Rose Horowitch’s recent Atlantic dispatch has film professors worried: many students skip the endings, or don’t finish assigned films at all. With a generation raised on smartphones, YouTube, TikTok, and infinite scroll, long-form attention feels like a relic. Professors sigh. Students fidget. Everyone loses something.
Maybe there’s a different tactic: tell students how the classics end up front. Make the ending a promise, then let the movie be the how and why. To illustrate, here are a few deliberately wrong, gleefully modern alternate endings to beloved films — the kind of punchlines that might at least get someone to sit down long enough to see the original.
– The Godfather: Michael Corleone has a change of heart, closes the family crime operation, and pivots the olive oil business into the Corleone Knitting and Yarn Shop of Brattleboro, Vermont. New slogan: Make them a sweater they can’t refuse.
– Casablanca: Ilsa lets Victor Laszlo board the plane alone, then walks back onto the tarmac and tells Rick both of them they don’t need validation. She storms into Rick’s nightclub and tells the band, play ‘Roar’ — and they do.
– The Wizard of Oz: Dorothy wakes in Kansas and insists she only dreamed Emerald City. Her doctor blames it on cough syrup. Side effects, he says: drowsiness, nausea, and visions of a Tin Woodsman, Scarecrow, and Cowardly Lion.
– The Seven Samurai: After one last raid, the samurai decide they’ve had enough wandering. They teach the villagers basic defense and suggest, somewhat awkwardly, installing a neighborhood security system.
– E.T.: The kindly extraterrestrial botanist teaches about life and love — then encounters earthly bureaucracy, is taken by immigration officers, and ends up in a pop-up detention center somewhere in the Ozarks. (A melancholy sendoff that makes E.T.’s domestic lessons feel oddly more urgent.)

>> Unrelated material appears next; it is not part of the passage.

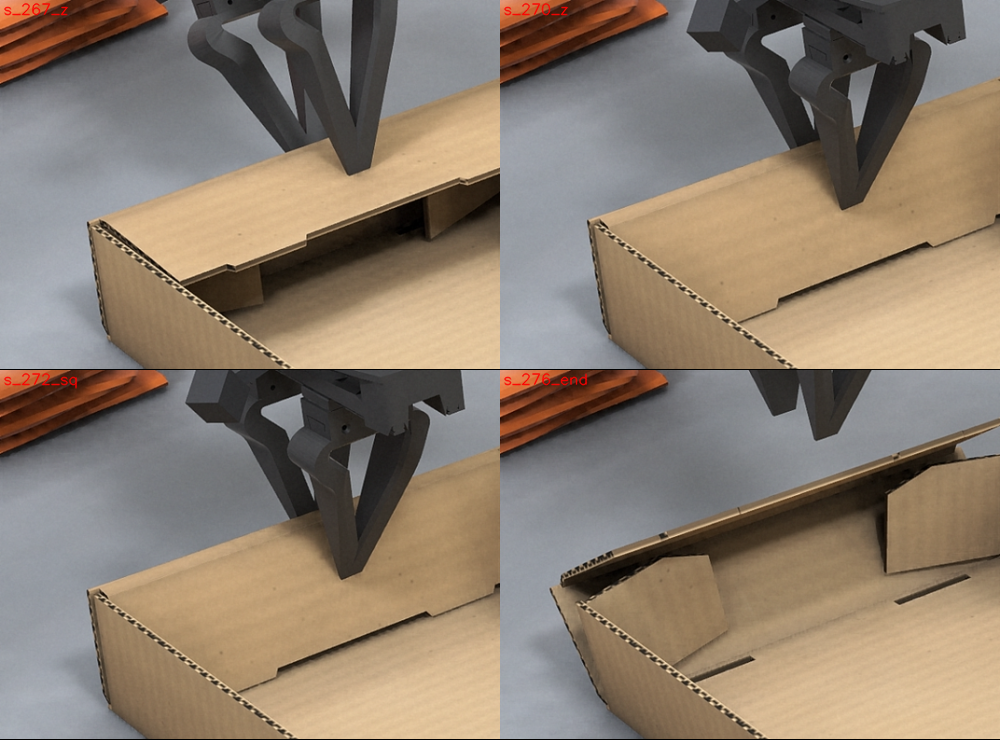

– Titanic: Jack and Rose both try to balance on the same floating plank. It tilts; Rose nudges Jack into the water with a shrug. Sorry, she says, you’re on a third-class ticket. Go catch a ride on a mackerel.
These alternate endings are absurd on purpose. The point isn’t to replace the originals but to use surprise, humor, and blunt spoilers as hooks. If students know the finish line, they may watch to see how filmmakers get there — to savor the choices, the craft, and the misdirections. Reveal the ending, then ask: why did the scene matter? What changed? How did the director earn that final beat?
Reveal the ending, and you might reclaim a few minutes of focus. Or at least get a few laughs while you try.